Sunday, September 24, 2017
Correcting the Propagation of Heresies
Here in secular America, the silver lining to our steady regression is our short history. Though there certainly is much to take away, there is, at least, an endpoint, a limit to just how far back we can go.
Life, liberty, and the pursuit of happiness were early concepts, but we really didn't start putting our money where our quills were until we were a century into our great experiment. Progress has been slow but steady, and, at least in my warped bubble, I have always taken my freedoms for granted. How difficult can it possibly be to recapture only a century or two of progress?
It sometimes seems a bit more complicated in the Old World, with its long history of alternating darkness and renaissance (with both big and little "R's"), with a generous helping of persecution and murder in the name of religion and nationalist fervor. Things are confusing there these days, as here, as the tug of war continues.
Correctio filialis de haeresibus propagatis. A "filial correction against propagation of heresies" -- a tool that has not been used since the 14th century. Kind of like autos-de-fe and other clever ways of eliminating "otherness" and shielding the "faithful." It's refreshing to know that the backwards moving voice of the Catholic Church is alive and well, with a group of ultra conservative theologians issuing a medieval style rebuke of Pope Francis for his softening of Church policies on divorced and civilly remarried Catholics, not to mention clergy who choose marriage over other forms of human frolic.
Pope Francis' brand of heresy may indeed prove to be one of the things that save the Church, with its dwindling membership and the recent weeding out of child molesters from the priesthood, but that's certainly not my business. We Jews have enough trouble with assimilation, and the likes of Ivanka and Jared giving us a bad name. We Americans have enough trouble with the presidential seal of approval on white supremacy. Do we not all have bigger things to worry about, after weeks of news coverage of what looks to be Mother Nature's push toward the "end of days," than what other folks choose to do in their adult bedrooms?
I have not had many priests in my life, but I remember fondly my first one -- Father Ed. As decent and pious, to me, once he married a woman as he was when he was at the helm of my in-laws' church, and always welcome, even after his official defrocking, in my in-laws' home.

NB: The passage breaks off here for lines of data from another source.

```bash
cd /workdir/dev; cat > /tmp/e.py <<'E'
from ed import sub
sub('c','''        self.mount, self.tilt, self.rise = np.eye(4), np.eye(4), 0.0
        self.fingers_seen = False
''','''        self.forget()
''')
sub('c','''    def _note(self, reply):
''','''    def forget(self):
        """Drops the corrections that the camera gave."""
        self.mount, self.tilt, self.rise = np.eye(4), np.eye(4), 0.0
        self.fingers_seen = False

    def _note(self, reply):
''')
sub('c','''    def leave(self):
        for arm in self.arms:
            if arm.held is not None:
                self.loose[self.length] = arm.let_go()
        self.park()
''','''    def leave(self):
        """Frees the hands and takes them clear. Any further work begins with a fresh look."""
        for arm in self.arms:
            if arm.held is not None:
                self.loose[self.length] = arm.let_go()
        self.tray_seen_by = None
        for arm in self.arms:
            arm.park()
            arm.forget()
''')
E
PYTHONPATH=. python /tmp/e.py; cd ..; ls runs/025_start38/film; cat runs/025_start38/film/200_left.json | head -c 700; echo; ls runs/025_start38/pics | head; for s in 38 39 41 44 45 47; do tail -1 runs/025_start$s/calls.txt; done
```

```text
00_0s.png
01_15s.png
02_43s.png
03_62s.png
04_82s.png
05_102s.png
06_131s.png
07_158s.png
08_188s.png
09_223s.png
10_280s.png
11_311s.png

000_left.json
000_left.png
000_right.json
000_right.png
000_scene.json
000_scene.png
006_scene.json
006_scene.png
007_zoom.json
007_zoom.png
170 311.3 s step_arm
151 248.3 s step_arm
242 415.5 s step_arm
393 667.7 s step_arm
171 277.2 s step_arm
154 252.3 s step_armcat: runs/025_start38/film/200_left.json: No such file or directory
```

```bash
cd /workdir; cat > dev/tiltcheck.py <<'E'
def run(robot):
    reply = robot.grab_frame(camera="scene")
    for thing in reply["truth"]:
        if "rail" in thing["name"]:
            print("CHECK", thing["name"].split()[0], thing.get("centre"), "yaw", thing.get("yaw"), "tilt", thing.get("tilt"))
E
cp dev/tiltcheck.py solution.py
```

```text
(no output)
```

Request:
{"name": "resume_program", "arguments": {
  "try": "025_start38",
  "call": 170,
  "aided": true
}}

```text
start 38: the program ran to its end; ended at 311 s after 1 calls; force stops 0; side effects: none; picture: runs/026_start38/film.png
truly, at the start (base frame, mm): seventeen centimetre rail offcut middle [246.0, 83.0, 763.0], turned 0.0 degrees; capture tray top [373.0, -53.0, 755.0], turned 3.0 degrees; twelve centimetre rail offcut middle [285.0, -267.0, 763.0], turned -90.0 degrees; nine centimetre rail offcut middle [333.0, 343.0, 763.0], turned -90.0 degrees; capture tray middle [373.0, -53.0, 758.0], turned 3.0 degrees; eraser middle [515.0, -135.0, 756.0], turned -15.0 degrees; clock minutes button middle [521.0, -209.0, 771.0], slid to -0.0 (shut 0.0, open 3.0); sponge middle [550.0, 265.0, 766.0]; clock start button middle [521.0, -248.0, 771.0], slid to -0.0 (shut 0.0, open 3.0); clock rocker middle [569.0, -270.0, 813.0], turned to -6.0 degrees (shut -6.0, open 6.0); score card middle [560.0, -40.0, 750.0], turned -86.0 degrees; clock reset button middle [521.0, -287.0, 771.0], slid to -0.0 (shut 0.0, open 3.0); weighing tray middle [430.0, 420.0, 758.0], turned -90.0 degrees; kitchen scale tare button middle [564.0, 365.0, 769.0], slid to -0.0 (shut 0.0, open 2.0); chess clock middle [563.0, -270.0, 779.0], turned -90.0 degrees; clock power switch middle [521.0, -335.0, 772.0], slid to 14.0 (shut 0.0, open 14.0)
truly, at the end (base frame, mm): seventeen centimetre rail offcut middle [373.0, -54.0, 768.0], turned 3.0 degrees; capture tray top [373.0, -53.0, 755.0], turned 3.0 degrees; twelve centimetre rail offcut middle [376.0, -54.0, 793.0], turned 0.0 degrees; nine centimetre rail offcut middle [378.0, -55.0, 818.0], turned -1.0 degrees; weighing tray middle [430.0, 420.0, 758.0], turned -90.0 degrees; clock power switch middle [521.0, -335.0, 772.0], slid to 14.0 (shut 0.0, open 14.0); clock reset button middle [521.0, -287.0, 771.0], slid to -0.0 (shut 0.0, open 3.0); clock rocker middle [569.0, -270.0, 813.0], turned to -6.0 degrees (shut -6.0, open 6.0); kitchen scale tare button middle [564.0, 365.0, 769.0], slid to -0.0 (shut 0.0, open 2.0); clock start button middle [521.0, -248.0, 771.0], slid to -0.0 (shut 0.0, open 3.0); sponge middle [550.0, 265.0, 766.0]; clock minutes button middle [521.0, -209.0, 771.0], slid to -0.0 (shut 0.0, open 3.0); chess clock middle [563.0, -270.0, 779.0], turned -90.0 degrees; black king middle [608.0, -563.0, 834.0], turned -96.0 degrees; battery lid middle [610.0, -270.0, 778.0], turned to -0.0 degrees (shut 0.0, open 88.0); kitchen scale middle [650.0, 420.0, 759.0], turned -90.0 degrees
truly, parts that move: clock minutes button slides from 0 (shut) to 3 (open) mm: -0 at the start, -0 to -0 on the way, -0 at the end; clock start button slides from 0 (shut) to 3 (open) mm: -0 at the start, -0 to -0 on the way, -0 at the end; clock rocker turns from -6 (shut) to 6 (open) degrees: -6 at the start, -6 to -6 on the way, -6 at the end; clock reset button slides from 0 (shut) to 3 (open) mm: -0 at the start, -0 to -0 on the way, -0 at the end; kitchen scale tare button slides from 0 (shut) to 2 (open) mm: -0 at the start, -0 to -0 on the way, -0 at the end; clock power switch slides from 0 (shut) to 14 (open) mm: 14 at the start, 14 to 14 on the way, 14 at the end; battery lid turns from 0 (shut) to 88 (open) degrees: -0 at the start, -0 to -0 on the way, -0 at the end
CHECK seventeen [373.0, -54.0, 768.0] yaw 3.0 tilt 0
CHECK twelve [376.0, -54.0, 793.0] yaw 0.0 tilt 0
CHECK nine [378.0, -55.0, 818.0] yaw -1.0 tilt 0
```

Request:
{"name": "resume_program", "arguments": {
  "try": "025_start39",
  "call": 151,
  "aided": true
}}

I remember the kind priest who insisted I join him in the sacristy before my father-in-law's funeral mass, a Jewish woman in a sea of male Catholic clergy, preparing for our readings. My mother-in-law was always amused, years later, when he would ask after me, by name, and my husband (her son; old whathisname).
We've had our own stake burnings here, sadly much more recently than the middle ages. We might as well take a few more pages from those dark times, maybe take a stab at a correctio filialis -- to stop, once and for all, the propagation of heresies and other abominations from the Peoples' House.